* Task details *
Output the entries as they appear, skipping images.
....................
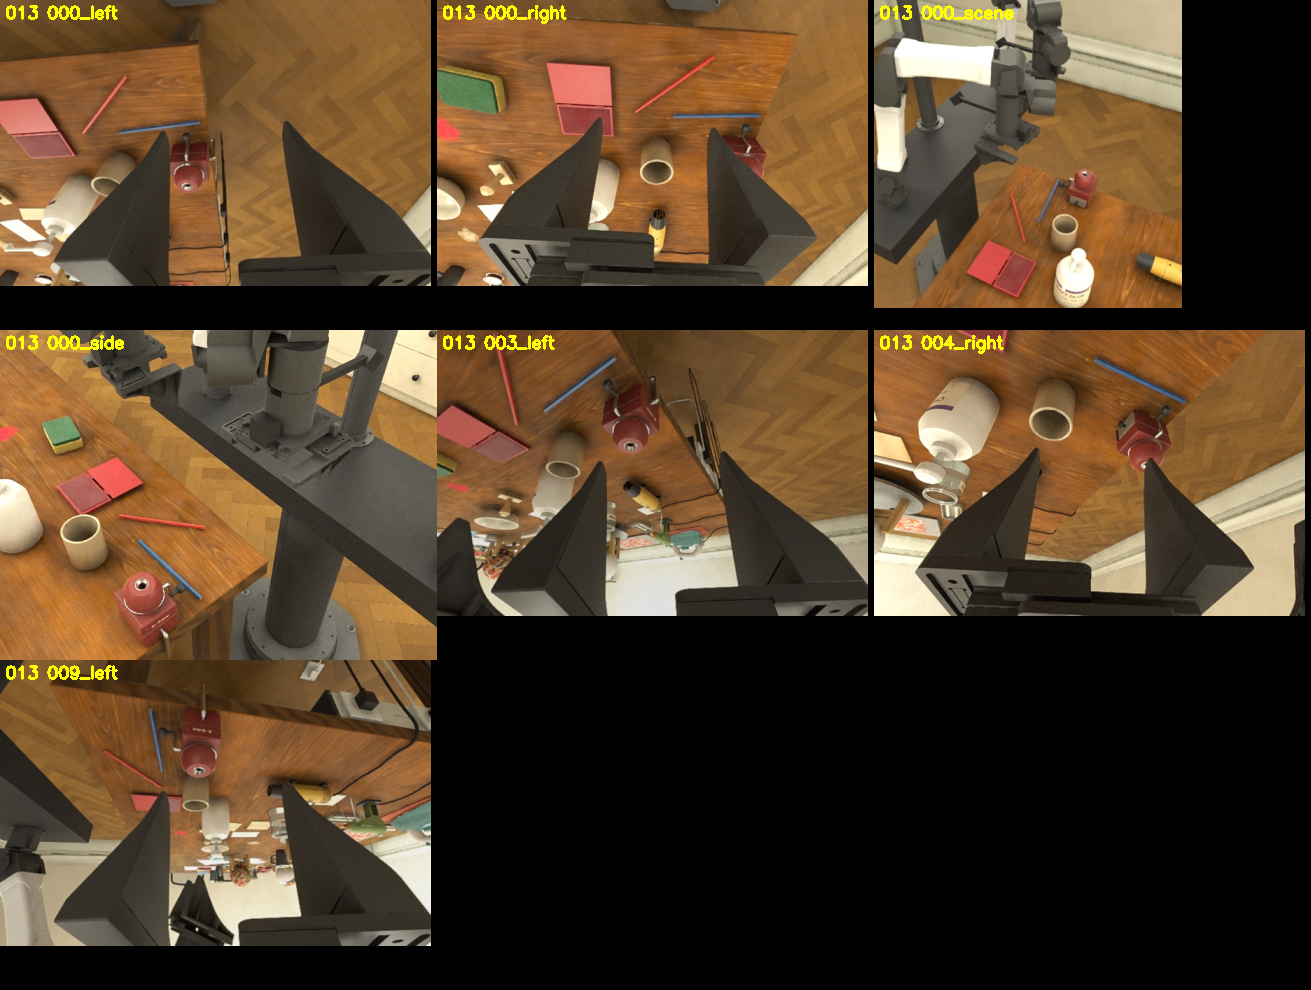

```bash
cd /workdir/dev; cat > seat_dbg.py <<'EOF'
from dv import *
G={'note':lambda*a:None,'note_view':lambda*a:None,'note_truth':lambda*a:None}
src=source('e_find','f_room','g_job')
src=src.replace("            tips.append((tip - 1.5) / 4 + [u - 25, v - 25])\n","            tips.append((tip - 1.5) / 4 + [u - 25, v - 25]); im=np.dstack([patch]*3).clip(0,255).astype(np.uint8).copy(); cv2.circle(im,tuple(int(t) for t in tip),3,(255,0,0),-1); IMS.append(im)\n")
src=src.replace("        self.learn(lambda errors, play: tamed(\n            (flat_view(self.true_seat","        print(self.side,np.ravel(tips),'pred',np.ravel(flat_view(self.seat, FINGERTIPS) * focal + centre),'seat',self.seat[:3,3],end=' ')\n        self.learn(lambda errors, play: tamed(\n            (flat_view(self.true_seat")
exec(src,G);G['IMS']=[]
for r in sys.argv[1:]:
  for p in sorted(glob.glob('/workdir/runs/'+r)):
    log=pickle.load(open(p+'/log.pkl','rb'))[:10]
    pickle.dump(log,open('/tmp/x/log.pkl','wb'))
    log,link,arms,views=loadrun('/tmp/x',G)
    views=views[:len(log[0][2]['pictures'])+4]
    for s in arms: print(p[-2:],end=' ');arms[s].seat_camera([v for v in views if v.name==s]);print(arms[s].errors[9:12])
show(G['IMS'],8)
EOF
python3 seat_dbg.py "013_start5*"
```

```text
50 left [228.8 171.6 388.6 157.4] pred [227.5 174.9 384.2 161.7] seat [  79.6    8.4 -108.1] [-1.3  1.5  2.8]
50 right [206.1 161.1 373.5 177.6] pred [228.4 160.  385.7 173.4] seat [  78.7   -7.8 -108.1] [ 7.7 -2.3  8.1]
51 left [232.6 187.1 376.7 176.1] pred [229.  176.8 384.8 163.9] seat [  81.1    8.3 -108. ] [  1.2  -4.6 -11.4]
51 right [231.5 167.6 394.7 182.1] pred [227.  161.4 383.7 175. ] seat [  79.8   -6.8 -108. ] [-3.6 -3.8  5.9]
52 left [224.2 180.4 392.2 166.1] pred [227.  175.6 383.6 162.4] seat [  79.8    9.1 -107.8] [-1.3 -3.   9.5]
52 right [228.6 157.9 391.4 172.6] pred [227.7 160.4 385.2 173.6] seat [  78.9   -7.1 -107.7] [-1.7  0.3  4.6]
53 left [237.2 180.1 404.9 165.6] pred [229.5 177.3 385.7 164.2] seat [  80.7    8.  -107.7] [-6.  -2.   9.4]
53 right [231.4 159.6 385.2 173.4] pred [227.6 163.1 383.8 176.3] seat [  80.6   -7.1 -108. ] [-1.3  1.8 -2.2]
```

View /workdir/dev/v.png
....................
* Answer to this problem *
```bash
cd /workdir/dev; cat > seat_dbg.py <<'EOF'
from dv import *
G={'note':lambda*a:None,'note_view':lambda*a:None,'note_truth':lambda*a:None}
src=source('e_find','f_room','g_job')
src=src.replace("            tips.append((tip - 1.5) / 4 + [u - 25, v - 25])\n","            tips.append((tip - 1.5) / 4 + [u - 25, v - 25]); im=np.dstack([patch]*3).clip(0,255).astype(np.uint8).copy(); cv2.circle(im,tuple(int(t) for t in tip),3,(255,0,0),-1); IMS.append(im)\n")
src=src.replace("        self.learn(lambda errors, play: tamed(\n            (flat_view(self.true_seat","        print(self.side,np.ravel(tips),'pred',np.ravel(flat_view(self.seat, FINGERTIPS) * focal + centre),'seat',self.seat[:3,3],end=' ')\n        self.learn(lambda errors, play: tamed(\n            (flat_view(self.true_seat")
exec(src,G);G['IMS']=[]
for r in sys.argv[1:]:
  for p in sorted(glob.glob('/workdir/runs/'+r)):
    log=pickle.load(open(p+'/log.pkl','rb'))[:10]
    pickle.dump(log,open('/tmp/x/log.pkl','wb'))
    log,link,arms,views=loadrun('/tmp/x',G)
    views=views[:len(log[0][2]['pictures'])+4]
    for s in arms: print(p[-2:],end=' ');arms[s].seat_camera([v for v in views if v.name==s]);print(arms[s].errors[9:12])
show(G['IMS'],8)
EOF
python3 seat_dbg.py "013_start5*"
```

```text
50 left [228.8 171.6 388.6 157.4] pred [227.5 174.9 384.2 161.7] seat [  79.6    8.4 -108.1] [-1.3  1.5  2.8]
50 right [206.1 161.1 373.5 177.6] pred [228.4 160.  385.7 173.4] seat [  78.7   -7.8 -108.1] [ 7.7 -2.3  8.1]
51 left [232.6 187.1 376.7 176.1] pred [229.  176.8 384.8 163.9] seat [  81.1    8.3 -108. ] [  1.2  -4.6 -11.4]
51 right [231.5 167.6 394.7 182.1] pred [227.  161.4 383.7 175. ] seat [  79.8   -6.8 -108. ] [-3.6 -3.8  5.9]
52 left [224.2 180.4 392.2 166.1] pred [227.  175.6 383.6 162.4] seat [  79.8    9.1 -107.8] [-1.3 -3.   9.5]
52 right [228.6 157.9 391.4 172.6] pred [227.7 160.4 385.2 173.6] seat [  78.9   -7.1 -107.7] [-1.7  0.3  4.6]
53 left [237.2 180.1 404.9 165.6] pred [229.5 177.3 385.7 164.2] seat [  80.7    8.  -107.7] [-6.  -2.   9.4]
53 right [231.4 159.6 385.2 173.4] pred [227.6 163.1 383.8 176.3] seat [  80.6   -7.1 -108. ] [-1.3  1.8 -2.2]
```

View /workdir/dev/v.png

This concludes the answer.